Sorry for the question, but I've been in a couple of different time zones the last week. If interest rates are cut, that means the dollar will do down and the I fund should benefit?

Dell

Depends on how far and quick it goes down.

Too much to fast, and it could raise fears that the US power to buy imports will be diminished, and that may have negative effects on the OSM's that sell to the US.

We are the world :cheesy:.
 
You also have to consider a rate cut would hurt the yen carry trade. (People borrow money from Japan's banks at really low rates and invest it in the US. A higher dollar makes this less profitable.) This would be bad for the Japanese market and bad for the other markets in the world.

Just another factor.
 
You also have to consider a rate cut would hurt the yen carry trade.
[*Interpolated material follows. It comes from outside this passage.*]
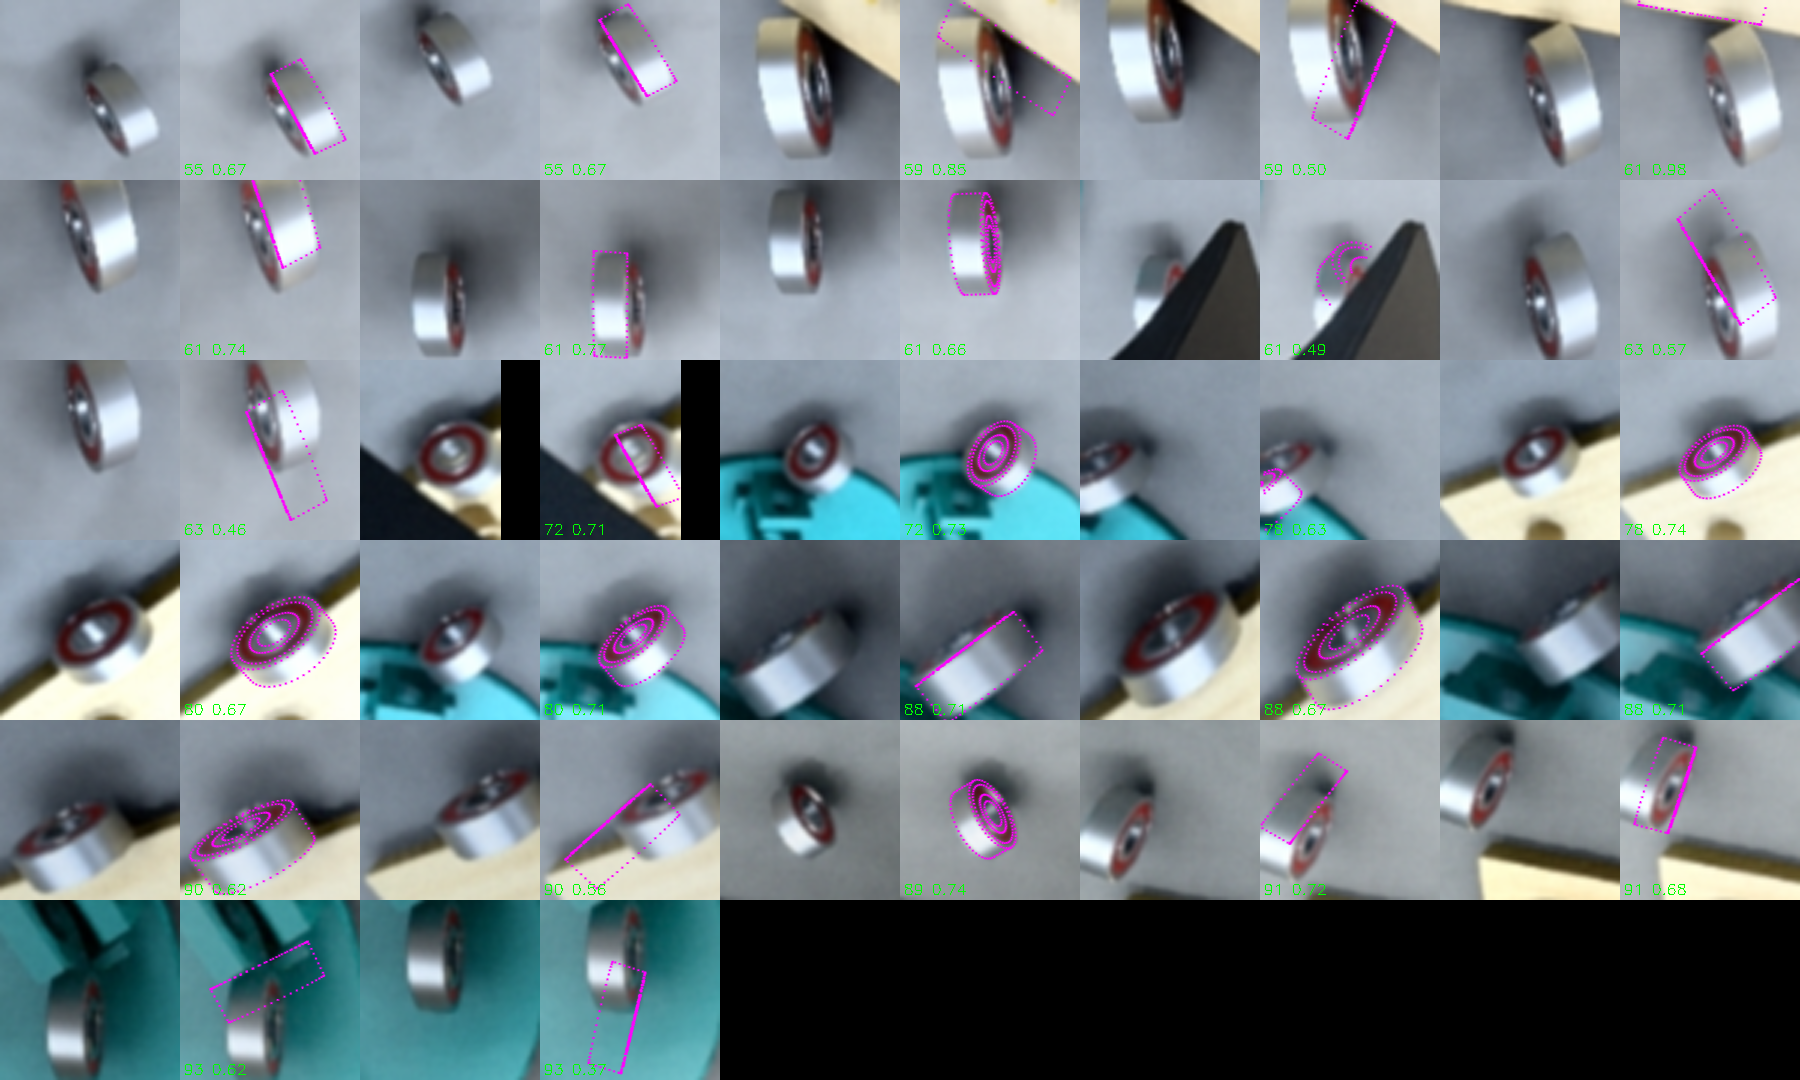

No, not initially. It's all about how the rate cuts are perceived. If they cut .50 at the 18th meeting, it will be what the market wants and it will have no effect on the carry trade.

(People borrow money from Japan's banks at really low rates and invest it in the US. A higher dollar makes this less profitable.) This would be bad for the Japanese market and bad for the other markets in the world.

Just another factor.

You got it backwards. A higher dollar makes the Yen carry trade very profitable.
 
small caps are way oversold at these levels. The S Fund seems the place to be. The I fund has aton of risk in it now with the US DOLLAR oversold next to the Euro. I feel tomorrow the S FUND will be the fund of the day.